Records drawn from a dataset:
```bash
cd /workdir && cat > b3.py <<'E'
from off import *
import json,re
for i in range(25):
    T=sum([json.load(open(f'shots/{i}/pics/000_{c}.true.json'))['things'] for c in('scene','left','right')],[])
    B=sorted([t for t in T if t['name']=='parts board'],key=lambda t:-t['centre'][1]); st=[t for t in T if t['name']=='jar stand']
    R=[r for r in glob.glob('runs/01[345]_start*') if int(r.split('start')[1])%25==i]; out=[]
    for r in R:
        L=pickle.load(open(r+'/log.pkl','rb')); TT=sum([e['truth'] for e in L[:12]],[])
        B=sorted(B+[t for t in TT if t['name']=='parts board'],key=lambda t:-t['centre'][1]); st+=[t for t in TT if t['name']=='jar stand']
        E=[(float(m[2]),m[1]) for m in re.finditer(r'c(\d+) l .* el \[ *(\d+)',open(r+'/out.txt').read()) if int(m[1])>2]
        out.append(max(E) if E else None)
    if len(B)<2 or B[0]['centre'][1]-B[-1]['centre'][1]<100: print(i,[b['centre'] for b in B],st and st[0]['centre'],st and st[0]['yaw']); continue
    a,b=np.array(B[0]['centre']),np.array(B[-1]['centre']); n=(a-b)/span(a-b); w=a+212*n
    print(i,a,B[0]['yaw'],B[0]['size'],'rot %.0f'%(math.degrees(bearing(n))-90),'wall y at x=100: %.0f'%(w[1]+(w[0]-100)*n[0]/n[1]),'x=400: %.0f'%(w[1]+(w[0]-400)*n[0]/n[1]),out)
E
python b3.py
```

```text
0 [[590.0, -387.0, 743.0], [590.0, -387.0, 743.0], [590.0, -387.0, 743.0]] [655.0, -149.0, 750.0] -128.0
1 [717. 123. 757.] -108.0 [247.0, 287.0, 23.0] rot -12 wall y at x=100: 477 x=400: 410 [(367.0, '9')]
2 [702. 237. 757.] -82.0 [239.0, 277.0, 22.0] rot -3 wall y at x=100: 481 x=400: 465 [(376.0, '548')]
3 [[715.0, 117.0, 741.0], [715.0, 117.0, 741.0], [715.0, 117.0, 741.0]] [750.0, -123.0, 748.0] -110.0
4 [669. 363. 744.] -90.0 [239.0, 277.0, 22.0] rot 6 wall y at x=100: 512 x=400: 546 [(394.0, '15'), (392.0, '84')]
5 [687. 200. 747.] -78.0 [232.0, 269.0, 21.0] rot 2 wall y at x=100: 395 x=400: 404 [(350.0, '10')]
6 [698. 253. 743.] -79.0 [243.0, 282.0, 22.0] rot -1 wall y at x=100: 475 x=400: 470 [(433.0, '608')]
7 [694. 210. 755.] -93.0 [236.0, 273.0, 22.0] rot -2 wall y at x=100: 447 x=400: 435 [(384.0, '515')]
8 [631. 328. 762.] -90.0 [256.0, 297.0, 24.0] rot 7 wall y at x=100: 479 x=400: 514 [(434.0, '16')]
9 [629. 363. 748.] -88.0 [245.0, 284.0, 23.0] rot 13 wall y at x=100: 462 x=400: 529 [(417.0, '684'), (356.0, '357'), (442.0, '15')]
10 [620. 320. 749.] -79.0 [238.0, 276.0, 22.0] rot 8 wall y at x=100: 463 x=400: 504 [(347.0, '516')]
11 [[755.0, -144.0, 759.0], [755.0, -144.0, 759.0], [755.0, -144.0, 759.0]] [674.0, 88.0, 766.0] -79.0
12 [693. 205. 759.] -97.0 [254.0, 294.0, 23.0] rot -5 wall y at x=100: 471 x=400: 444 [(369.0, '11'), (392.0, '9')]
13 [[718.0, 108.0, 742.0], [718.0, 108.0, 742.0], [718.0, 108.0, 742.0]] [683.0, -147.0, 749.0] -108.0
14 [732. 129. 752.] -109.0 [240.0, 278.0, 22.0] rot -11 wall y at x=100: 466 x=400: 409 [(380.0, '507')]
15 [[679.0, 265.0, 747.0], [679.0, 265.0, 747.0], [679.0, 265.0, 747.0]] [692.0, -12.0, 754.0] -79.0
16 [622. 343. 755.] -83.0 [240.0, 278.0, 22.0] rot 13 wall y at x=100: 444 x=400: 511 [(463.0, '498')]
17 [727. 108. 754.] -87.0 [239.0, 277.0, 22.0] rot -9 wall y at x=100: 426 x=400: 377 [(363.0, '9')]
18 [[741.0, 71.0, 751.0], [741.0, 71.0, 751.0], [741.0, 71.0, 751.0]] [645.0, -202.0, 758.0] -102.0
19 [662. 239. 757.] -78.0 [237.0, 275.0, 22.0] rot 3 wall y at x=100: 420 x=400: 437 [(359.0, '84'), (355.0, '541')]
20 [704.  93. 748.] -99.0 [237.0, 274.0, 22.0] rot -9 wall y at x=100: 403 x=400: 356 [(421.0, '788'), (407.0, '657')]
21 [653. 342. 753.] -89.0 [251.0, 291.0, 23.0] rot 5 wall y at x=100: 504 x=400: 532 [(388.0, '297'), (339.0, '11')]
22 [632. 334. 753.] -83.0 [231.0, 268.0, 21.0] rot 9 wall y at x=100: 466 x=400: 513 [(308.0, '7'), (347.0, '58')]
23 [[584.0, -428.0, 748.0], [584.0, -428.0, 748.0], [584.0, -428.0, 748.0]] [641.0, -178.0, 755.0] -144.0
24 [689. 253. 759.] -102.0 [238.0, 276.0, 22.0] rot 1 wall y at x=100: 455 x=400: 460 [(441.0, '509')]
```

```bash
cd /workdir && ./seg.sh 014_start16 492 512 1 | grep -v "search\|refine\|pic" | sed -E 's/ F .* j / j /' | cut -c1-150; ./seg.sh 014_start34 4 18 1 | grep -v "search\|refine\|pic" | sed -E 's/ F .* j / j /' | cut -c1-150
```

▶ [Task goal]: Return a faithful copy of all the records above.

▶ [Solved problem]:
```bash
cd /workdir && cat > b3.py <<'E'
from off import *
import json,re
for i in range(25):
    T=sum([json.load(open(f'shots/{i}/pics/000_{c}.true.json'))['things'] for c in('scene','left','right')],[])
    B=sorted([t for t in T if t['name']=='parts board'],key=lambda t:-t['centre'][1]); st=[t for t in T if t['name']=='jar stand']
    R=[r for r in glob.glob('runs/01[345]_start*') if int(r.split('start')[1])%25==i]; out=[]
    for r in R:
        L=pickle.load(open(r+'/log.pkl','rb')); TT=sum([e['truth'] for e in L[:12]],[])
        B=sorted(B+[t for t in TT if t['name']=='parts board'],key=lambda t:-t['centre'][1]); st+=[t for t in TT if t['name']=='jar stand']
        E=[(float(m[2]),m[1]) for m in re.finditer(r'c(\d+) l .* el \[ *(\d+)',open(r+'/out.txt').read()) if int(m[1])>2]
        out.append(max(E) if E else None)
    if len(B)<2 or B[0]['centre'][1]-B[-1]['centre'][1]<100: print(i,[b['centre'] for b in B],st and st[0]['centre'],st and st[0]['yaw']); continue
    a,b=np.array(B[0]['centre']),np.array(B[-1]['centre']); n=(a-b)/span(a-b); w=a+212*n
    print(i,a,B[0]['yaw'],B[0]['size'],'rot %.0f'%(math.degrees(bearing(n))-90),'wall y at x=100: %.0f'%(w[1]+(w[0]-100)*n[0]/n[1]),'x=400: %.0f'%(w[1]+(w[0]-400)*n[0]/n[1]),out)
E
python b3.py
```

```text
0 [[590.0, -387.0, 743.0], [590.0, -387.0, 743.0], [590.0, -387.0, 743.0]] [655.0, -149.0, 750.0] -128.0
1 [717. 123. 757.] -108.0 [247.0, 287.0, 23.0] rot -12 wall y at x=100: 477 x=400: 410 [(367.0, '9')]
2 [702. 237. 757.] -82.0 [239.0, 277.0, 22.0] rot -3 wall y at x=100: 481 x=400: 465 [(376.0, '548')]
3 [[715.0, 117.0, 741.0], [715.0, 117.0, 741.0], [715.0, 117.0, 741.0]] [750.0, -123.0, 748.0] -110.0
4 [669. 363. 744.] -90.0 [239.0, 277.0, 22.0] rot 6 wall y at x=100: 512 x=400: 546 [(394.0, '15'), (392.0, '84')]
5 [687. 200. 747.] -78.0 [232.0, 269.0, 21.0] rot 2 wall y at x=100: 395 x=400: 404 [(350.0, '10')]
6 [698. 253. 743.] -79.0 [243.0, 282.0, 22.0] rot -1 wall y at x=100: 475 x=400: 470 [(433.0, '608')]
7 [694. 210. 755.] -93.0 [236.0, 273.0, 22.0] rot -2 wall y at x=100: 447 x=400: 435 [(384.0, '515')]
8 [631. 328. 762.] -90.0 [256.0, 297.0, 24.0] rot 7 wall y at x=100: 479 x=400: 514 [(434.0, '16')]
9 [629. 363. 748.] -88.0 [245.0, 284.0, 23.0] rot 13 wall y at x=100: 462 x=400: 529 [(417.0, '684'), (356.0, '357'), (442.0, '15')]
10 [620. 320. 749.] -79.0 [238.0, 276.0, 22.0] rot 8 wall y at x=100: 463 x=400: 504 [(347.0, '516')]
11 [[755.0, -144.0, 759.0], [755.0, -144.0, 759.0], [755.0, -144.0, 759.0]] [674.0, 88.0, 766.0] -79.0
12 [693. 205. 759.] -97.0 [254.0, 294.0, 23.0] rot -5 wall y at x=100: 471 x=400: 444 [(369.0, '11'), (392.0, '9')]
13 [[718.0, 108.0, 742.0], [718.0, 108.0, 742.0], [718.0, 108.0, 742.0]] [683.0, -147.0, 749.0] -108.0
14 [732. 129. 752.] -109.0 [240.0, 278.0, 22.0] rot -11 wall y at x=100: 466 x=400: 409 [(380.0, '507')]
15 [[679.0, 265.0, 747.0], [679.0, 265.0, 747.0], [679.0, 265.0, 747.0]] [692.0, -12.0, 754.0] -79.0
16 [622. 343. 755.] -83.0 [240.0, 278.0, 22.0] rot 13 wall y at x=100: 444 x=400: 511 [(463.0, '498')]
17 [727. 108. 754.] -87.0 [239.0, 277.0, 22.0] rot -9 wall y at x=100: 426 x=400: 377 [(363.0, '9')]
18 [[741.0, 71.0, 751.0], [741.0, 71.0, 751.0], [741.0, 71.0, 751.0]] [645.0, -202.0, 758.0] -102.0
19 [662. 239. 757.] -78.0 [237.0, 275.0, 22.0] rot 3 wall y at x=100: 420 x=400: 437 [(359.0, '84'), (355.0, '541')]
20 [704.  93. 748.] -99.0 [237.0, 274.0, 22.0] rot -9 wall y at x=100: 403 x=400: 356 [(421.0, '788'), (407.0, '657')]
21 [653. 342. 753.] -89.0 [251.0, 291.0, 23.0] rot 5 wall y at x=100: 504 x=400: 532 [(388.0, '297'), (339.0, '11')]
22 [632. 334. 753.] -83.0 [231.0, 268.0, 21.0] rot 9 wall y at x=100: 466 x=400: 513 [(308.0, '7'), (347.0, '58')]
23 [[584.0, -428.0, 748.0], [584.0, -428.0, 748.0], [584.0, -428.0, 748.0]] [641.0, -178.0, 755.0] -144.0
24 [689. 253. 759.] -102.0 [238.0, 276.0, 22.0] rot 1 wall y at x=100: 455 x=400: 460 [(441.0, '509')]
```

```bash
cd /workdir && ./seg.sh 014_start16 492 512 1 | grep -v "search\|refine\|pic" | sed -E 's/ F .* j / j /' | cut -c1-150; ./seg.sh 014_start34 4 18 1 | grep -v "search\|refine\|pic" | sed -E 's/ F .* j / j /' | cut -c1-150
```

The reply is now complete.